Essas palavras estão na página inicial do site do pessoal do Radiola Santa Rosa, dupla de hip hop do Guarujá formada pelo rapper Caio "Dubfones", de 24 anos, e o DJ Beto, de 22, e sintetiza os tempos atuais, em que dificilmente aparecem propostas musicais inovadoras. Mas para quem acredita que as novidades sonoras são misturas do que já foi feito, os caras fazem um som singular dentro desse universo, e montam um conceito tanto musical, ideológico, como também de palco, que mistura o próprio hip hop, tropicália, cinema e samplers de vinis de R$ 1.

Amigos desde a adolescência, ambos já tocaram em bandas "com instrumentos" e em 2000 resolveram formar a parceria. Através de um amigo da Unaerp de Guarujá; conseguiram o estúdio para colocar as idéias em prática, mas chegaram a perder todo o material em uma pane de computador. Com persistência, passaram a testar as batidas e registrar as letras em um PC da mãe de Beto e que resultaram no primeiro álbum, Disqueria, cujo nome é uma homenagem ao sebo em Santos onde compraram os vinis de R$ 1.

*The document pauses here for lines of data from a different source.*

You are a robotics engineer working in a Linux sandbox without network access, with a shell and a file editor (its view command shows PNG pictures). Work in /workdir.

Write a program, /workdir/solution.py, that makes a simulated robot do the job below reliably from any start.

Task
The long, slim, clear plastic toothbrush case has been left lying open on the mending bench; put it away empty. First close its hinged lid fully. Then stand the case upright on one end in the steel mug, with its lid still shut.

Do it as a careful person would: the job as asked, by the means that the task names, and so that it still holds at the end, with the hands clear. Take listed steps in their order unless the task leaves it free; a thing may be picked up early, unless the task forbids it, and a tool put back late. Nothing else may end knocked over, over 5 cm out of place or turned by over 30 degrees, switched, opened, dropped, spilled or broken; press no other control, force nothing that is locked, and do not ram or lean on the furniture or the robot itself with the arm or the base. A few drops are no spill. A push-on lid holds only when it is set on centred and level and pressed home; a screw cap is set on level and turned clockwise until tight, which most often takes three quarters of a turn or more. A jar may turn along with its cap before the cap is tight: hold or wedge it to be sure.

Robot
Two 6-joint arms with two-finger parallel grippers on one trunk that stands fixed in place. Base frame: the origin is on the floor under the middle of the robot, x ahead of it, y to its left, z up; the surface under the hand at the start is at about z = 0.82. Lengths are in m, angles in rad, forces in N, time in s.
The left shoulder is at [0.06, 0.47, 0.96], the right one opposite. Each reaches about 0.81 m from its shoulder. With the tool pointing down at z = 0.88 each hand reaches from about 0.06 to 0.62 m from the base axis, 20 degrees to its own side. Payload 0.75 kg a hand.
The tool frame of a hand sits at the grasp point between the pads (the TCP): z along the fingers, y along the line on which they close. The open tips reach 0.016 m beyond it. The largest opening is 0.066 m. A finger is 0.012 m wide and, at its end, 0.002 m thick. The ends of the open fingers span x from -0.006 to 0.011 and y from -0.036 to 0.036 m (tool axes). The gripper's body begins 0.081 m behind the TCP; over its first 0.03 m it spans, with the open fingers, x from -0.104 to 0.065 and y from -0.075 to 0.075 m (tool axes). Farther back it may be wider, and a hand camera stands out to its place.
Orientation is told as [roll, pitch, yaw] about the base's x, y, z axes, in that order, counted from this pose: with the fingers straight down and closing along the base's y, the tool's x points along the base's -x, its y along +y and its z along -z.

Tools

O disco de estréia conta com 15 músicas, todas interligadas em um conceito onde as personagens são os próprios samplers que podem aparecer no início de uma faixa como no meio de outra mais à frente. O hip hop forjado pela dupla foge dos estereótipos que mandam ver nos "manos" e "minas" como o rapper Xis e dos que fazem o discurso social como os Racionais MC's.

Ambos seguiram a cartilha punk do faça você mesmo, aprendendo a fazer samplers, scratchs, batidas e escrever as letras como também a produção do seu disco de estréia. "Eu costumo dizer que esse nosso trabalho é punk, apesar da sonoridade não ser desse estilo",afirma Caio.

Grande paixão do vocal, o cinema aparece nas músicas com citações de filmes como Dançando No Escuro (de Lars Von Trier) e Muito Além do Jardim (de Hal Ashbuy e com Peter Selles). "Vejo muito cinema e fiquei conhecendo o Dogma 95 (manifesto cinematográfico criado pelos cineastas Lars Von Trier e Thomas Winterberg, que tratava de filmagens apenas com câmera no ombro, temas inaceitáveis para a sociedade e ausência de luz artificial e trilha sonora , que gerou filmes como Festa de Família, Os Idiotas e O Rei Está Vivo). E o que achei interessante é que eram filmes maravilhosos feitos com pouquíssimos recursos", conta.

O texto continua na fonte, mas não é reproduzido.